I jumped off the bench. “Dice, I gotta bounce, man, I'll ring you after.” My heart was racing. All that time honing my martial arts skills, my weapons technique ... I'd no idea where it was leading. It was leading to this moment.
I threw a flurry of punches in the air and whooped.
"Where are your sticks?” I turned around; it was the topless girl who could have been hot if she wasn't sporting that filthy hillbilly look and had better teeth.
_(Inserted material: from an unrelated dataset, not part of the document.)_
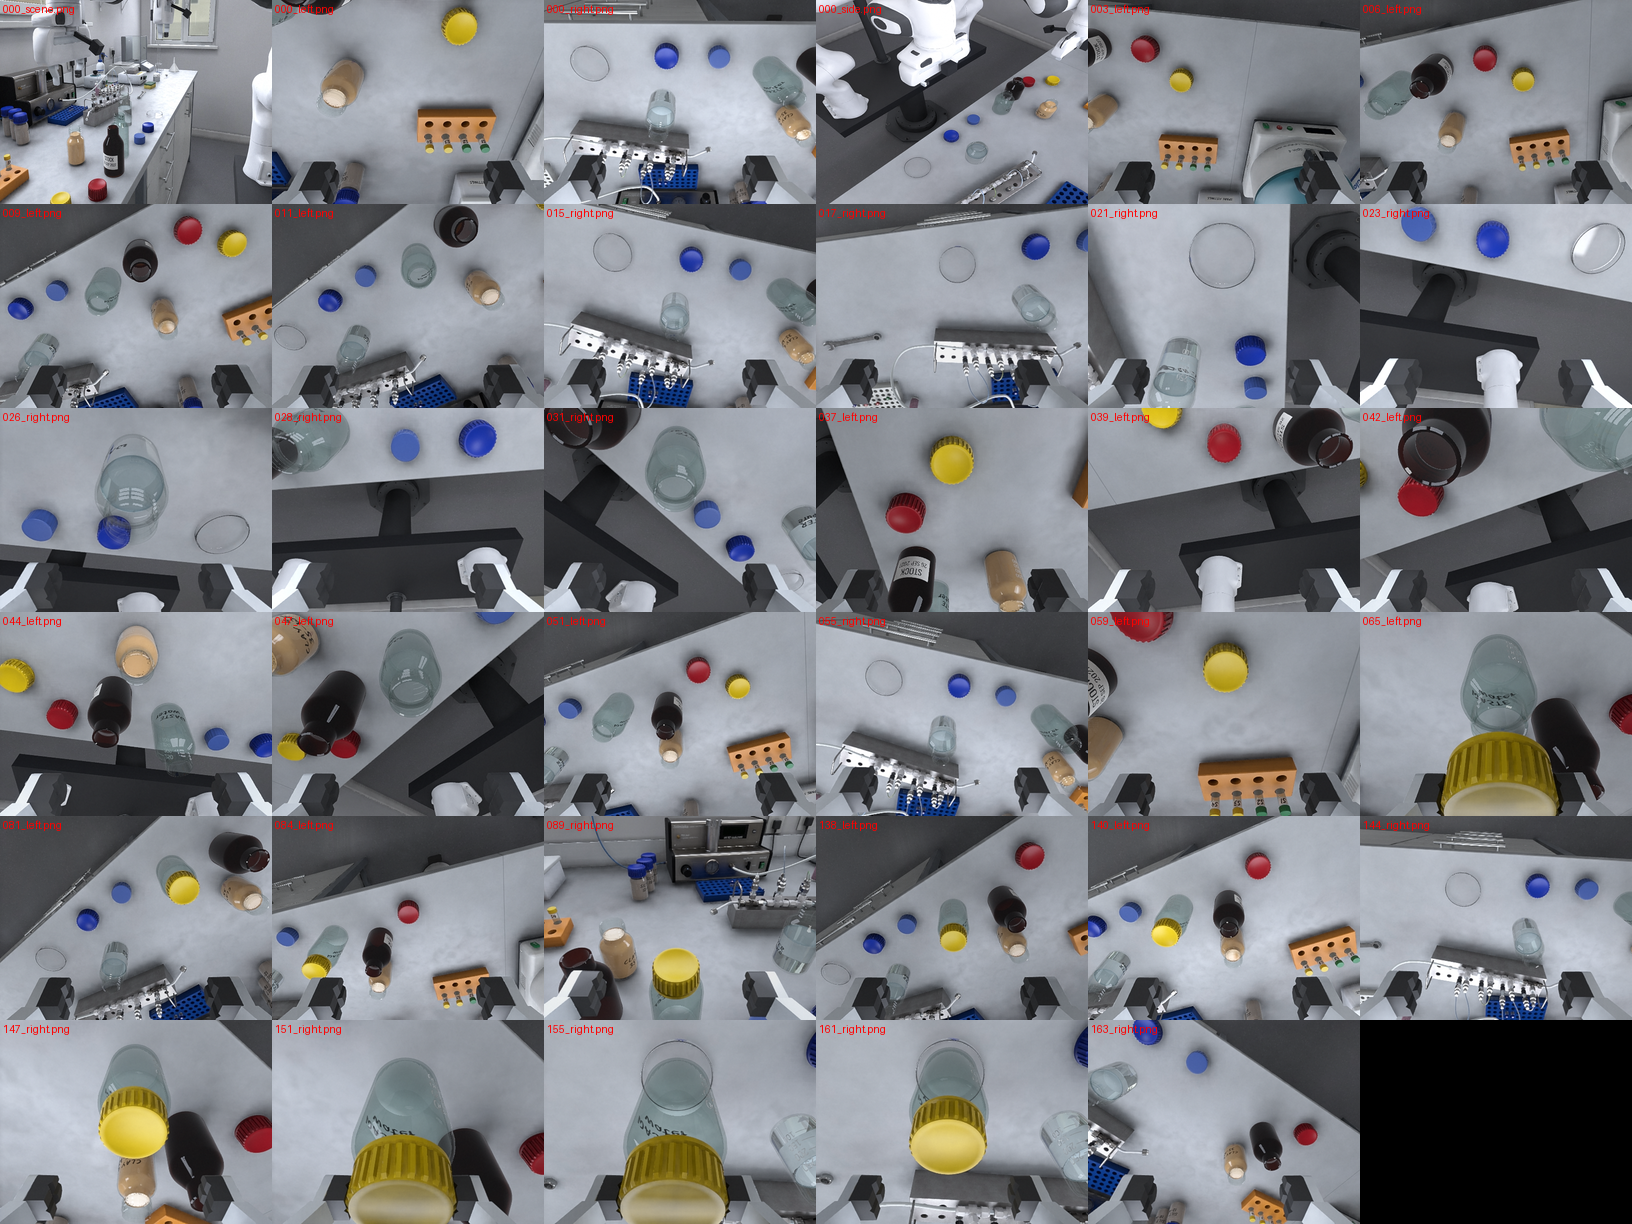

Her accent was like the dude I'd talked with yesterday—she pronounced W like V.
"I left them at home,” I said. If I could call uncle Troy's kitchen home.
"What game were you playing with them?” She made a strange, scrunchy facial expression, like she wasn't aware other people could see her face.
"It wasn't a game. They're weapons, for protection."
She made a grunting noise that I took to mean she understood. I kept glancing down at her chest; I couldn't help it, her boobs were right there. Her nipples were puckered, her areolas as big as silver dollar pancakes.
"If you see any trouble, let me know. I'm a protector, like the police, only I don't charge money. I'm a protector for the poor."
She frowned, like she didn't understand, then looked off over my shoulder, at the bamboo outbreak. She smiled, suddenly looking almost like any city chick except for her crooked grey teeth.
"It's beautiful,” she said. Love of nature shit, just like the Hazda. God damn if these people weren't modern hunter-gatherers.
I dressed all in black, to blend in with the night. No fancy costume. The warrior-sage is humble; he does not seek attention. I strapped a sheathed knife at my calf, Escrima sticks in a pouch at my waist, nine millimeter mule pistol tucked in the big cargo pocket of my otherwise skintight pants. I'd made a mask out of an old T-shirt, but would only wear it when action was immanent.
The sun was setting, the crickets singing in the waning heat. My first night as a crime fighter, my first night as a true warrior-sage. I was excited, yet calm. I felt ten feet tall, all my senses on fire, as I turned off East Harris and cut across Pulaski Square.